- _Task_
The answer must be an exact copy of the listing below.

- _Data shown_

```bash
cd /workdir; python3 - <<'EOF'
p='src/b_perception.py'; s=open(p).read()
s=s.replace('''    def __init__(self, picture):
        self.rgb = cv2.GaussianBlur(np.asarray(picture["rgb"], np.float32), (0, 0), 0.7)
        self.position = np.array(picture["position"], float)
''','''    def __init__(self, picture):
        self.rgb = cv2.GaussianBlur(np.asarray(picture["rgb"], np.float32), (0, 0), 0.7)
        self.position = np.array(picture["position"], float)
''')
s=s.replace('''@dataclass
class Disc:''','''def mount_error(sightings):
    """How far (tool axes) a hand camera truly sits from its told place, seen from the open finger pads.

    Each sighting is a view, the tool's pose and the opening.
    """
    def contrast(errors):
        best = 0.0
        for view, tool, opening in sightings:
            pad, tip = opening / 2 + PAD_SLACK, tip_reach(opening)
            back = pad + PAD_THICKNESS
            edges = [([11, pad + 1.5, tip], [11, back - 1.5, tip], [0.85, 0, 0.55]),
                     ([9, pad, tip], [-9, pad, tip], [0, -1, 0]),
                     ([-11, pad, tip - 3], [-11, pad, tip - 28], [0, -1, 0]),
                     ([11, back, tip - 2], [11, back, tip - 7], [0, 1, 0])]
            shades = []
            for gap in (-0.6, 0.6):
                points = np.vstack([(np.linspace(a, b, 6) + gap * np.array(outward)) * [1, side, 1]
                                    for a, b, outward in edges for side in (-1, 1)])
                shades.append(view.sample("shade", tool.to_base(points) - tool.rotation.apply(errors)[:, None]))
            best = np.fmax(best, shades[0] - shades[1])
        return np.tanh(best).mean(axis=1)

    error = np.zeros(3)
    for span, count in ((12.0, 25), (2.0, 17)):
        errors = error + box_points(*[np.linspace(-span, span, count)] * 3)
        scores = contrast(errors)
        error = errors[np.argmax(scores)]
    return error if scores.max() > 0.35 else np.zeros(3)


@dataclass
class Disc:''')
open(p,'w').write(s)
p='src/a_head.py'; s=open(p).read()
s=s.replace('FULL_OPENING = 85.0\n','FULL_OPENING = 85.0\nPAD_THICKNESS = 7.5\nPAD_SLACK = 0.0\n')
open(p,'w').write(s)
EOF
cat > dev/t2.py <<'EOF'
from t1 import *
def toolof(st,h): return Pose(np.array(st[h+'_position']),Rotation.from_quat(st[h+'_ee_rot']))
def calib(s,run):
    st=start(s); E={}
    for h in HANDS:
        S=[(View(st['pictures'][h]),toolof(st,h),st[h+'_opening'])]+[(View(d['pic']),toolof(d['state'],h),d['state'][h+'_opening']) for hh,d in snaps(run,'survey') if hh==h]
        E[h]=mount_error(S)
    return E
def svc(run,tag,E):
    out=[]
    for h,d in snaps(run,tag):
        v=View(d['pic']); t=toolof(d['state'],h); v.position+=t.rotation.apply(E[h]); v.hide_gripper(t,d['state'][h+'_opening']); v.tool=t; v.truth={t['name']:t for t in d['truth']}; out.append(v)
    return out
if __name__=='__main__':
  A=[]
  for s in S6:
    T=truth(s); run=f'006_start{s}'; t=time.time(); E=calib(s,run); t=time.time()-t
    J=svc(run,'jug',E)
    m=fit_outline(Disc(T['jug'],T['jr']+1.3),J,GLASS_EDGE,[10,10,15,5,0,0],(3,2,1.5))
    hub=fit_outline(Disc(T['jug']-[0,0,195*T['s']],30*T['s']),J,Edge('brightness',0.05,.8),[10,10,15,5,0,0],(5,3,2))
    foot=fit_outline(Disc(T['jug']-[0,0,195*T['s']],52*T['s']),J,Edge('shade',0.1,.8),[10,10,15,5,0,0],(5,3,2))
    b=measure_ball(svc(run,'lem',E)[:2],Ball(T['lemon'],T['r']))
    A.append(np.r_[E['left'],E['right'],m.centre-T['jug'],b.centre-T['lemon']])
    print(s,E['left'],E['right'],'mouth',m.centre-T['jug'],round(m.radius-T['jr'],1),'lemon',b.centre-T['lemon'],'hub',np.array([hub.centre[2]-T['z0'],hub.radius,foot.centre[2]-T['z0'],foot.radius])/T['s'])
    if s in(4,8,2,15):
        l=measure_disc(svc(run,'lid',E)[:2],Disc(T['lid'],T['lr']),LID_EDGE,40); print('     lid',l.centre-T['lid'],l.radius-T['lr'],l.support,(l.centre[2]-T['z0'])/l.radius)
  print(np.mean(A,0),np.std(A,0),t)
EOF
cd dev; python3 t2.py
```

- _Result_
```bash
cd /workdir; python3 - <<'EOF'
p='src/b_perception.py'; s=open(p).read()
s=s.replace('''    def __init__(self, picture):
        self.rgb = cv2.GaussianBlur(np.asarray(picture["rgb"], np.float32), (0, 0), 0.7)
        self.position = np.array(picture["position"], float)
''','''    def __init__(self, picture):
        self.rgb = cv2.GaussianBlur(np.asarray(picture["rgb"], np.float32), (0, 0), 0.7)
        self.position = np.array(picture["position"], float)
''')
s=s.replace('''@dataclass
class Disc:''','''def mount_error(sightings):
    """How far (tool axes) a hand camera truly sits from its told place, seen from the open finger pads.

    Each sighting is a view, the tool's pose and the opening.
    """
    def contrast(errors):
        best = 0.0
        for view, tool, opening in sightings:
            pad, tip = opening / 2 + PAD_SLACK, tip_reach(opening)
            back = pad + PAD_THICKNESS
            edges = [([11, pad + 1.5, tip], [11, back - 1.5, tip], [0.85, 0, 0.55]),
                     ([9, pad, tip], [-9, pad, tip], [0, -1, 0]),
                     ([-11, pad, tip - 3], [-11, pad, tip - 28], [0, -1, 0]),
                     ([11, back, tip - 2], [11, back, tip - 7], [0, 1, 0])]
            shades = []
            for gap in (-0.6, 0.6):
                points = np.vstack([(np.linspace(a, b, 6) + gap * np.array(outward)) * [1, side, 1]
                                    for a, b, outward in edges for side in (-1, 1)])
                shades.append(view.sample("shade", tool.to_base(points) - tool.rotation.apply(errors)[:, None]))
            best = np.fmax(best, shades[0] - shades[1])
        return np.tanh(best).mean(axis=1)

    error = np.zeros(3)
    for span, count in ((12.0, 25), (2.0, 17)):
        errors = error + box_points(*[np.linspace(-span, span, count)] * 3)
        scores = contrast(errors)
        error = errors[np.argmax(scores)]
    return error if scores.max() > 0.35 else np.zeros(3)


@dataclass
class Disc:''')
open(p,'w').write(s)
p='src/a_head.py'; s=open(p).read()
s=s.replace('FULL_OPENING = 85.0\n','FULL_OPENING = 85.0\nPAD_THICKNESS = 7.5\nPAD_SLACK = 0.0\n')
open(p,'w').write(s)
EOF
cat > dev/t2.py <<'EOF'
from t1 import *
def toolof(st,h): return Pose(np.array(st[h+'_position']),Rotation.from_quat(st[h+'_ee_rot']))
def calib(s,run):
    st=start(s); E={}
    for h in HANDS:
        S=[(View(st['pictures'][h]),toolof(st,h),st[h+'_opening'])]+[(View(d['pic']),toolof(d['state'],h),d['state'][h+'_opening']) for hh,d in snaps(run,'survey') if hh==h]
        E[h]=mount_error(S)
    return E
def svc(run,tag,E):
    out=[]
    for h,d in snaps(run,tag):
        v=View(d['pic']); t=toolof(d['state'],h); v.position+=t.rotation.apply(E[h]); v.hide_gripper(t,d['state'][h+'_opening']); v.tool=t; v.truth={t['name']:t for t in d['truth']}; out.append(v)
    return out
if __name__=='__main__':
  A=[]
  for s in S6:
    T=truth(s); run=f'006_start{s}'; t=time.time(); E=calib(s,run); t=time.time()-t
    J=svc(run,'jug',E)
    m=fit_outline(Disc(T['jug'],T['jr']+1.3),J,GLASS_EDGE,[10,10,15,5,0,0],(3,2,1.5))
    hub=fit_outline(Disc(T['jug']-[0,0,195*T['s']],30*T['s']),J,Edge('brightness',0.05,.8),[10,10,15,5,0,0],(5,3,2))
    foot=fit_outline(Disc(T['jug']-[0,0,195*T['s']],52*T['s']),J,Edge('shade',0.1,.8),[10,10,15,5,0,0],(5,3,2))
    b=measure_ball(svc(run,'lem',E)[:2],Ball(T['lemon'],T['r']))
    A.append(np.r_[E['left'],E['right'],m.centre-T['jug'],b.centre-T['lemon']])
    print(s,E['left'],E['right'],'mouth',m.centre-T['jug'],round(m.radius-T['jr'],1),'lemon',b.centre-T['lemon'],'hub',np.array([hub.centre[2]-T['z0'],hub.radius,foot.centre[2]-T['z0'],foot.radius])/T['s'])
    if s in(4,8,2,15):
        l=measure_disc(svc(run,'lid',E)[:2],Disc(T['lid'],T['lr']),LID_EDGE,40); print('     lid',l.centre-T['lid'],l.radius-T['lr'],l.support,(l.centre[2]-T['z0'])/l.radius)
  print(np.mean(A,0),np.std(A,0),t)
EOF
cd dev; python3 t2.py
```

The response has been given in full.